И Нина запомнила — Корнев видел по её лицу, как она впитывает, как загорается тем огоньком, что перейдёт дальше. Огонь от свечи к свече. Чтоб осталось. Только теперь это «осталось» было не просто корневским знанием из будущего — это было настоящее лекарство, которое и вправду останется, и будет спасать после войны, после Корнева, после всех, ещё восемьдесят лет и дольше.
* * *
Новый, сорок четвёртый год встречали в медсанбате, всей горсткой, как встречали уже дважды, — и Корнев поймал себя на том, что это стало традицией, их традицией, через всю войну.
Снова нашли ёлку — украинскую, лесную, нарядили чем придумали: бинтом, гильзами, вырезанной из жести звездой, которую Гриша приладил на макушку, как два года назад под Москвой. Снова раздобыли спирту, развели, разлили по кружкам на донышко. Собрались все, кто уцелел и кто прибился: Корнев, Гордеев — дышащий одним лёгким, но живой и злой, Нина, Гриша — уже старший сержант, с тремя медалями и орденом, возмужавший, лейтенант Захаров с обезображенным, но живым лицом, новые медсанбатовские, кого Корнев натаскал за этот год. Приехал Лагода — выкроил час.

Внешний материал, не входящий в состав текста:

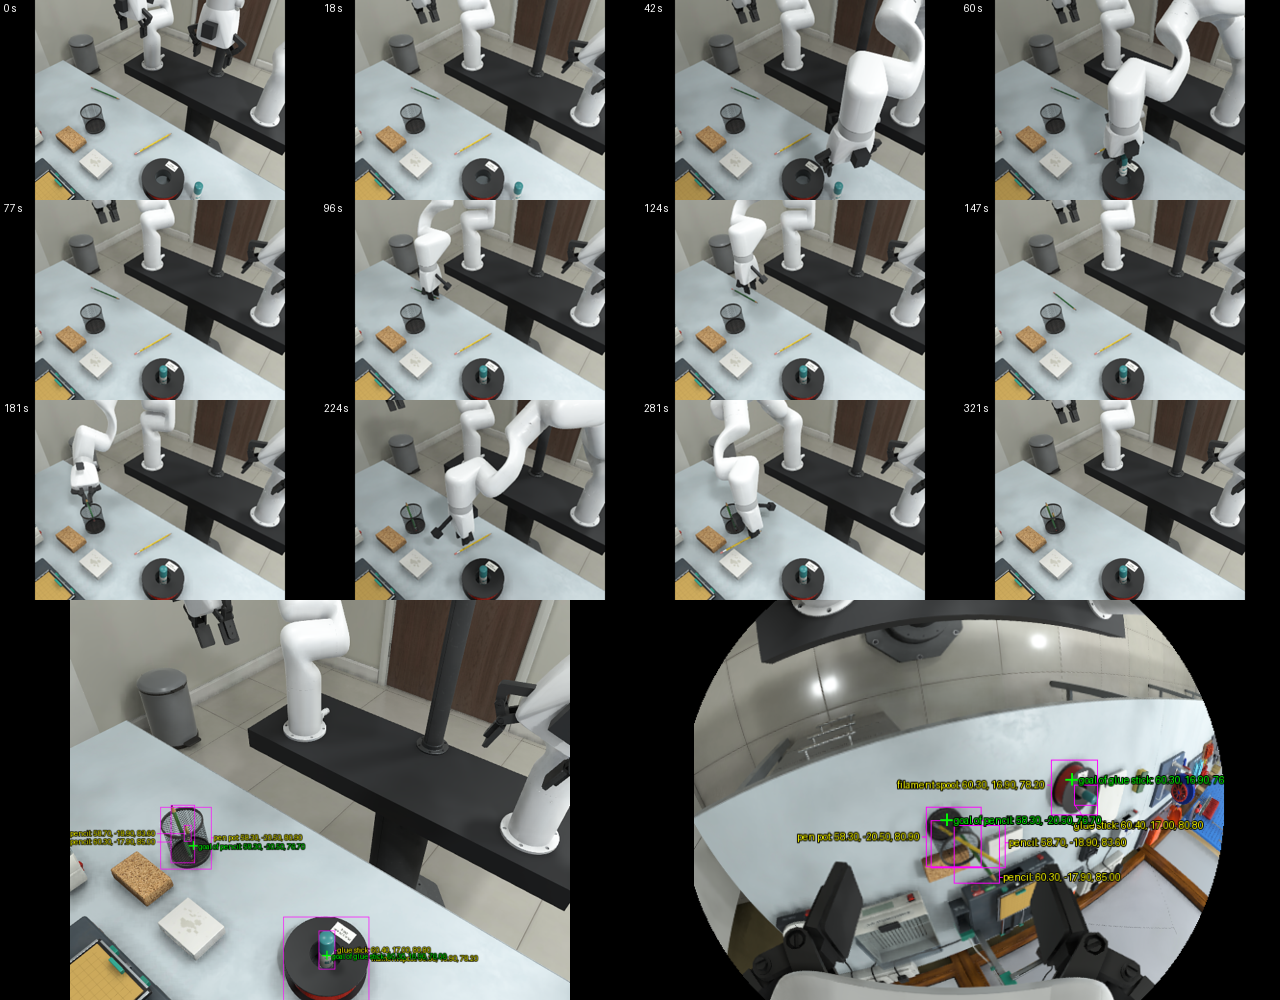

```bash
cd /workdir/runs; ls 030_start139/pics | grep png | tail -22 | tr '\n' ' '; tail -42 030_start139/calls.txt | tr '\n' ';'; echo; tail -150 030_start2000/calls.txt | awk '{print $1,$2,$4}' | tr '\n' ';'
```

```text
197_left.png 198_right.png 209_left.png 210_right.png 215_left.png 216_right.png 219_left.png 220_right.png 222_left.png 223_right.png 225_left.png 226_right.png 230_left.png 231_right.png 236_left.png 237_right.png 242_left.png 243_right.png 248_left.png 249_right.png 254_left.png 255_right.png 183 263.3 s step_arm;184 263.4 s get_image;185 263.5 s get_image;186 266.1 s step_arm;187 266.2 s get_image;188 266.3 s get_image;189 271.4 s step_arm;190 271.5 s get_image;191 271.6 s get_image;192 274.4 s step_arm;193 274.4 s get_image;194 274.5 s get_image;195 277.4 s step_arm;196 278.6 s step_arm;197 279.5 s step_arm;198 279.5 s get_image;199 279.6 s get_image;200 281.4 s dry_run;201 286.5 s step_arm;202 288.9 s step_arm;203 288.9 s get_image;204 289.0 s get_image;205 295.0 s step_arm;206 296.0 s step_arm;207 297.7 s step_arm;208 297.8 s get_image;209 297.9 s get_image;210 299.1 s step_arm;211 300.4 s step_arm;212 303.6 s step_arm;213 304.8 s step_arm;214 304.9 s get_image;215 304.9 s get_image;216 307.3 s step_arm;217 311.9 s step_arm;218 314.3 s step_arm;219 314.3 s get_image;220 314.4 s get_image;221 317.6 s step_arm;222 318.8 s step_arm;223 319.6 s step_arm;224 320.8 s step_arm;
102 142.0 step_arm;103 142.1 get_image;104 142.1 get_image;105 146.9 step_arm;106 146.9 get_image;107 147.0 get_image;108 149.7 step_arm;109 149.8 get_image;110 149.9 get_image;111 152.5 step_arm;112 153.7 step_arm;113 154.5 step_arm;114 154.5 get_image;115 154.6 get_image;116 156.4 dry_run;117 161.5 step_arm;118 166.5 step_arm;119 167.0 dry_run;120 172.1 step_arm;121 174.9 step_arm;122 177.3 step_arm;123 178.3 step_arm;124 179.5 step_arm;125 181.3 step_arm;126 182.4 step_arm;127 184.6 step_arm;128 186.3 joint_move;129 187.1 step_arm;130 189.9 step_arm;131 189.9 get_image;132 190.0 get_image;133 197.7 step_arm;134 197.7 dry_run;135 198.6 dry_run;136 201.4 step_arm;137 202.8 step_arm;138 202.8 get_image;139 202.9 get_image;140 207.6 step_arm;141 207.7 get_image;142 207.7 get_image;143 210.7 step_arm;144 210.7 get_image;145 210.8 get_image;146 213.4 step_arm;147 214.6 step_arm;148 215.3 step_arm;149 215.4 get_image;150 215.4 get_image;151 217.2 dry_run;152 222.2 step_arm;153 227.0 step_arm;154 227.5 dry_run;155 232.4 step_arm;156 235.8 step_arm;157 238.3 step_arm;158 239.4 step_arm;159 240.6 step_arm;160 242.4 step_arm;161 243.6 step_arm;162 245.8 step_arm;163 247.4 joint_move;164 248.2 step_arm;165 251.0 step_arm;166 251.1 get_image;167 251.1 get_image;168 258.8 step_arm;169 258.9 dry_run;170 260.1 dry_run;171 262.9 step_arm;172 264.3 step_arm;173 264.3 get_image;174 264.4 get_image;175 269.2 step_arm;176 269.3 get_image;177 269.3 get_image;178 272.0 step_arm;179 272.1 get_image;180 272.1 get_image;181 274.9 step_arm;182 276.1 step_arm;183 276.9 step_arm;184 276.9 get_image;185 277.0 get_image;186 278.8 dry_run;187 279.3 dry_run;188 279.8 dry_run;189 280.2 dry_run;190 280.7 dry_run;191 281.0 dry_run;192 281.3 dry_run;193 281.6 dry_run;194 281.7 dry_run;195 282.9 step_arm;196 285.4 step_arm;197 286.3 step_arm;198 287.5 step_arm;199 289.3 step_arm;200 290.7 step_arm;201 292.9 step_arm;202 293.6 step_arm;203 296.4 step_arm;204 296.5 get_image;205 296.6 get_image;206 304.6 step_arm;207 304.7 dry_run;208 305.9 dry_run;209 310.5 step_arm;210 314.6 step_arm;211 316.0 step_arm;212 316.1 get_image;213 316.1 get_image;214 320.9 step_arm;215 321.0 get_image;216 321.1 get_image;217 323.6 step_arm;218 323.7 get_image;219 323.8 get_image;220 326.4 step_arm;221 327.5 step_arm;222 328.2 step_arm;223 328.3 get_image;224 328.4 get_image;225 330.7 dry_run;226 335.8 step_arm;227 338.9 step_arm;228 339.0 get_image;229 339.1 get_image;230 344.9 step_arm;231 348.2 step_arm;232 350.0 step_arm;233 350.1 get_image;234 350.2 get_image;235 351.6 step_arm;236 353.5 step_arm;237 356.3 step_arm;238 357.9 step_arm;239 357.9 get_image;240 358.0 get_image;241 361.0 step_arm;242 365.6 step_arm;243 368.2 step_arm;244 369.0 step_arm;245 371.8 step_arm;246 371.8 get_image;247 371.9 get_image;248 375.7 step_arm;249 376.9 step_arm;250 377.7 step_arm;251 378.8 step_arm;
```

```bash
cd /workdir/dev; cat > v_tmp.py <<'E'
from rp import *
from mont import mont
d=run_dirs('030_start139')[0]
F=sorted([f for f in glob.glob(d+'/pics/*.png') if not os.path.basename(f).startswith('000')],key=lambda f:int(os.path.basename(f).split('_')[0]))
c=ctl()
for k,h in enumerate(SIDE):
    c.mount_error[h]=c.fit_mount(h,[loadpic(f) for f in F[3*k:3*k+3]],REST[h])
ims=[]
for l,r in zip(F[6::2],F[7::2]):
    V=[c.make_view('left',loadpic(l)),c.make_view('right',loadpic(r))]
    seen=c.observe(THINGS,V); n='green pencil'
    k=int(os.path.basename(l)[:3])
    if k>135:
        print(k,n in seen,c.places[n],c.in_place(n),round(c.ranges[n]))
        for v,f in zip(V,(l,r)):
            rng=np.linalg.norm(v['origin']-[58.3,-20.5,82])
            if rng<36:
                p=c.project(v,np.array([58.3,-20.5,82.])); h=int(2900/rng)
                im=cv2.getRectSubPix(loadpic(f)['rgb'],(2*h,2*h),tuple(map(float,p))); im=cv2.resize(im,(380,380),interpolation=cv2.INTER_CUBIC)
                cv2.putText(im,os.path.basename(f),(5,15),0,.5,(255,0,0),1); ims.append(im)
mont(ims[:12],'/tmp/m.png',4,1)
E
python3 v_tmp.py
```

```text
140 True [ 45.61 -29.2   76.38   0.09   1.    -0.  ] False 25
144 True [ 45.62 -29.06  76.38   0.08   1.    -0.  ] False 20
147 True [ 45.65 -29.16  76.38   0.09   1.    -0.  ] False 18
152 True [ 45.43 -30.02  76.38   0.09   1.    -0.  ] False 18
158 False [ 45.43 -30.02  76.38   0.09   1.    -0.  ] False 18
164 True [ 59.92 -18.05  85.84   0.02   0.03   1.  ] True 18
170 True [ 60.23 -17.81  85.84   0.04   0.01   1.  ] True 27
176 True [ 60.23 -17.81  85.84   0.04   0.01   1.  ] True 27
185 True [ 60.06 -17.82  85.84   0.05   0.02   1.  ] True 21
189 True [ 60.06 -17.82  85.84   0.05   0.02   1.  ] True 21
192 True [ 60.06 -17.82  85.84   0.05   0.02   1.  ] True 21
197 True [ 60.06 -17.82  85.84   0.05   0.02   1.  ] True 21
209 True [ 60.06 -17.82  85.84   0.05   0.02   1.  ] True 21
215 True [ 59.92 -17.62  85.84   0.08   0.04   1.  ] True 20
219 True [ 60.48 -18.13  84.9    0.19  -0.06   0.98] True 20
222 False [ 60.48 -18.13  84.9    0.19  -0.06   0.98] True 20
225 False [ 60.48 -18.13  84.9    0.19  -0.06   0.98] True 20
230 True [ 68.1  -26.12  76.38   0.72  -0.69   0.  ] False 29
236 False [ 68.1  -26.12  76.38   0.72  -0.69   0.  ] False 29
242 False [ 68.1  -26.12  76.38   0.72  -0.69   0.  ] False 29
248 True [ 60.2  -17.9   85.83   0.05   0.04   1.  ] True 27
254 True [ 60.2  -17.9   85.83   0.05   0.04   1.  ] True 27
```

Сидели в тёплой избе, под далёкий грохот, и было в этой встрече то, чего не было год назад и тем более два: спокойная, заработанная, оплаченная страшной ценой уверенность. Год назад, встречая сорок третий, ещё держались за корневское «переломим» на одной к нему вере. А теперь — перелом был позади, видимый, бесспорный: Курск, Орёл, Белгород, Харьков, Днепр, Киев. Салюты гремели за город за городом. Немца гнали. И встречали сорок четвёртый уже не с отчаянной мольбой «удержим ли», а с твёрдым «дойдём».
— Товарищи, — поднял кружку Лагода, и все притихли. — Год был… какой год был. От Курской дуги до Киева. Перелом. Настоящий, бесповоротный. — Он обвёл всех глазами. — Помянем тех, кого с нами нет. Кто этот перелом приблизил, а сам до него не дожил. — Он помолчал. — Тимошу нашего. Танкистов, что под Прохоровкой сгорели. Тех, кого Днепр взял. Всех. — Он посмотрел на Корнева. — Доктор их всех помнит, по именам. Может, доктор и назовёт? Чтоб они с нами Новый год встретили.
И Корнев назвал. По именам, как привык, как приучил всех, — тех, кого потеряли за этот переломный год: Тимошу, лопоухого санитара из-под Воронежа; Илью Грачёва, сгоревшего в танке; всех, кого нёс в коленкоровой тетради. И все притихали на каждом имени, и это была та тихая перекличка живых с мёртвыми, которую Корнев сделал законом своей горстки, своей особой памятью, своим способом не дать им раствориться в безликой цифре.
— С нами они, — сказал Корнев, закончив. — По именам помянутые — с нами. Встречают сорок четвёртый. — Он поднял кружку. — За них. И за живых. И за то, чтоб дойти. Всем, кто остался, — дойти. До границы. До Берлина. До конца.
— Дойти! — отозвалась изба, и в этом «дойти» уже не было прошлогодней отчаянной мольбы — была сила и была вера.
Выпили. Запели — про землянку, про далёкий огонь, как пели каждый Новый год, и Корнев слушал, как поют эти люди в избе на краю войны, и у него щемило в груди, и было это щемление — счастливое.
Нина подсела к нему, чокнулась щербатой кружкой.
— С Новым годом, Максим, — сказала тихо. Уже не «Максим Андреич» — просто «Максим», как стало между ними после Днепра. — Третий Новый год вместе. Помните первый, под Москвой? Я тогда дура была, девчонка. А вы мне сказали — погоним немца. Я поверила. И — погнали. — Она посмотрела на него взрослыми, серьёзными, любящими глазами. — Вы ни разу не обманули. За всю войну. И я теперь точно знаю — дойдём. И до конца дойдём, и до того, что после. До нашего с вами «после». — Она запнулась, вспыхнула, но договорила: — Будет оно у нас, Максим? После войны? Я загадывать боюсь, примета плохая, а — хочется. Очень хочется верить, что будет.